У меня был срыв в апреле – мы заметили, что Паша следит взглядом и немного поворачивает голову на движущиеся объекты. Это было шоком. Продолжать мыслить взвешенно с того момента было очень тяжело: вроде, только недавно приняли сложившуюся ситуацию и учились жить с этим, а тут как будто видно улучшение и кажется, что не всё так плохо. У нас был откат, наверное, в принятии (я предупреждала всех заранее, что сейчас буду нести бред). Мы даже снова задумались про шунт...
В мае приехали втроём в „Дом с маяком“ на „социальную передышку“. Плавали в бассейне, купались в джакузи, гуляли по Москве, с мужем на пару часов вырвались вдвоём в ресторан, но всё остальное время были в стационаре с Пашей, где тоже постоянно были какие-то мероприятия. Передышка была настолько насыщенной, после неё нужна была ещё одна.
Посещали мероприятия на воздухе, отметили день рождения Паши тортиком, шашлыками, получили в подарок сертификат на посещение „Океанариума“ в „Крокусе“ на троих. После передышки поехали к дедушке в область, потому что у нас дома отключили горячую воду. Две недели мая гуляли в парках, загорали – погода отличная была. В конце мая Паше стало резко хуже, стало ясно, что осталось совсем недолго. До этого и раньше были откаты, в такой ситуации ты живёшь на плато, потом скачок вниз, снова плато, и опять вниз. Никогда – вверх.
Перебрались домой, первый день нервничали, а потом решили: сколько осталось, столько осталось. И пошли гулять. Каждый день по 2–4 часа. Это стало нормой к тому моменту. Врачи сказали, что, возможно, всё закончится в ближайшие несколько дней. Муж хотел быть рядом, и потому отпросился с работы домой на неделю. Пошло обсуждение морфина, просились в стационар хосписа на „конец жизни“. Разрешили с 8 июня (2023 г. – Прим. ред.).
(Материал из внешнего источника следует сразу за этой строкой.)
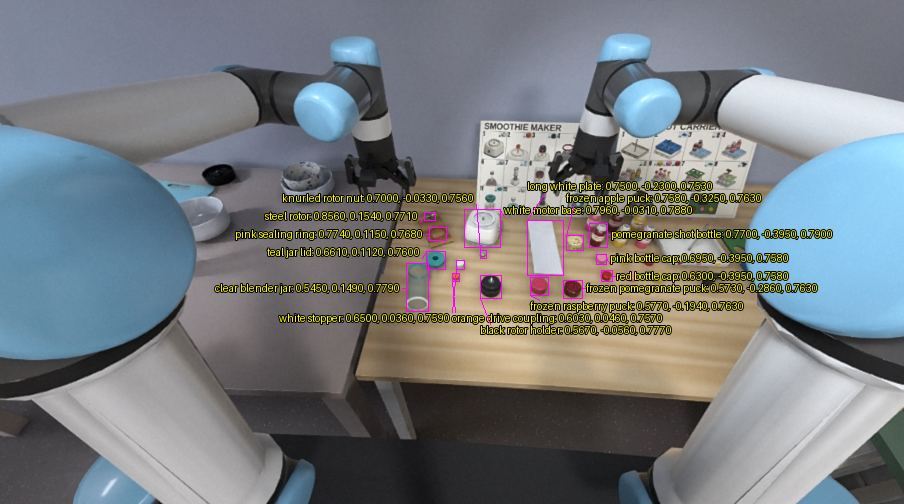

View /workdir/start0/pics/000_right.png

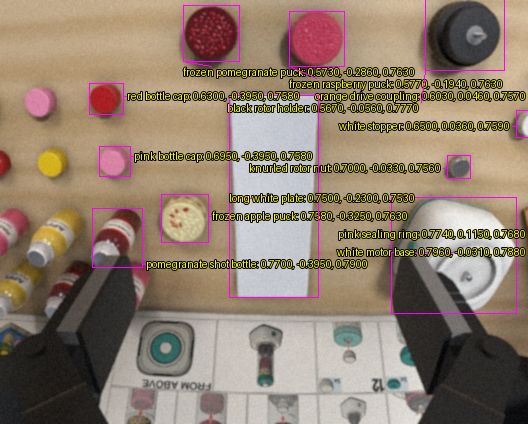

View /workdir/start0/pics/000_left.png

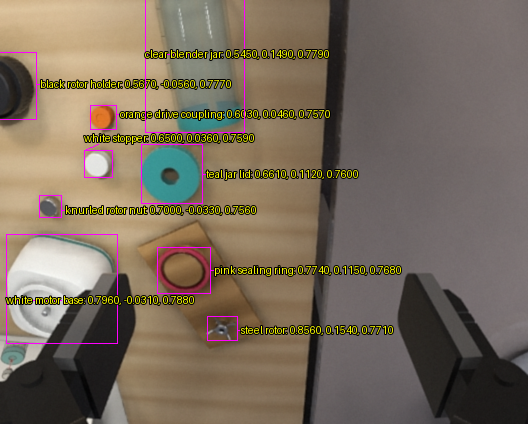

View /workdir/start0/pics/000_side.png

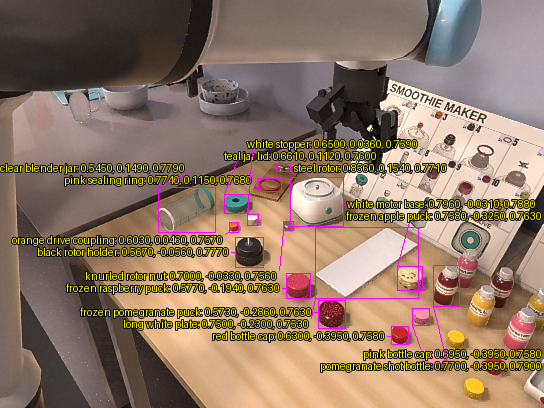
Помню, Алёна Кизино (руководитель стационара. – Прим. ред.) писала мне 6 числа, что есть только на 8-е, а я ей ответила: „Если доживём…“
7 июня разговаривала с Пашей перед сном, говорила, что это последняя ночь дома, и если он хочет дома, то нужно сейчас уходить, но мама не хочет, поэтому лучше ему потерпеть до хосписа. Муж – свидетель! Перебирались в хоспис с нашей медсестрой Таней, муж в тот день работал в офисе. Мы приехали, отпустили Таню, я устроила Пашу, на нас посмотрели, решили оформлять комиссию по морфину. Тут я тоже Паше сказала, что, как только одобрят, уже всё, будем спать. В общем, приехали мы в 13 часов, в 15 я закончила кормление и процедуры, в 15:27 был его последний вздох. Официально время смерти – 15:32.
Никаких причин (генетика чистая, по вскрытию – тотальное поражение головного мозга и полиорганная недостаточность).
Мы посещаем мероприятия от хосписа (например, День памяти) и продолжаем общаться с нашим координатором».